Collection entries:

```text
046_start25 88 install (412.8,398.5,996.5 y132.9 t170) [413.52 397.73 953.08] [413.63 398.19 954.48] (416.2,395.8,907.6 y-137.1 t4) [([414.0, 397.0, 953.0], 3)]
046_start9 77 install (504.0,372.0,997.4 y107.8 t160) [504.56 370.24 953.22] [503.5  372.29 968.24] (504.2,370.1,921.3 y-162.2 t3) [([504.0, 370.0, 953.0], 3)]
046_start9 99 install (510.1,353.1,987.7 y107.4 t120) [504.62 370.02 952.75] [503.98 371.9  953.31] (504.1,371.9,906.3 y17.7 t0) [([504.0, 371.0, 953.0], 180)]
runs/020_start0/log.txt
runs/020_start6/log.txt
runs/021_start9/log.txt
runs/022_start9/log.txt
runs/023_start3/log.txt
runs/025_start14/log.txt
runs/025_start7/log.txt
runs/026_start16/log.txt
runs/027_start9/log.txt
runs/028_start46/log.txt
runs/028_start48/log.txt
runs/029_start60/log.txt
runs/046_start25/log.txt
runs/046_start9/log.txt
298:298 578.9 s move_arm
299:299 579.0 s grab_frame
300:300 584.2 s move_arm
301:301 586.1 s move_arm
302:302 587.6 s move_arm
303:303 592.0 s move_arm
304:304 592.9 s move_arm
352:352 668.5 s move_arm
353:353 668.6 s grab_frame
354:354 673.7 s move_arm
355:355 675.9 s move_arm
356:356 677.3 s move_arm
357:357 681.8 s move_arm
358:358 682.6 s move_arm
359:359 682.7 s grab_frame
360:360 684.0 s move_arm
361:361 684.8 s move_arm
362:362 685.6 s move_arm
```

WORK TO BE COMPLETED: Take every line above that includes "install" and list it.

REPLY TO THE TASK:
046_start25 88 install (412.8,398.5,996.5 y132.9 t170) [413.52 397.73 953.08] [413.63 398.19 954.48] (416.2,395.8,907.6 y-137.1 t4) [([414.0, 397.0, 953.0], 3)]
046_start9 77 install (504.0,372.0,997.4 y107.8 t160) [504.56 370.24 953.22] [503.5  372.29 968.24] (504.2,370.1,921.3 y-162.2 t3) [([504.0, 370.0, 953.0], 3)]
046_start9 99 install (510.1,353.1,987.7 y107.4 t120) [504.62 370.02 952.75] [503.98 371.9  953.31] (504.1,371.9,906.3 y17.7 t0) [([504.0, 371.0, 953.0], 180)]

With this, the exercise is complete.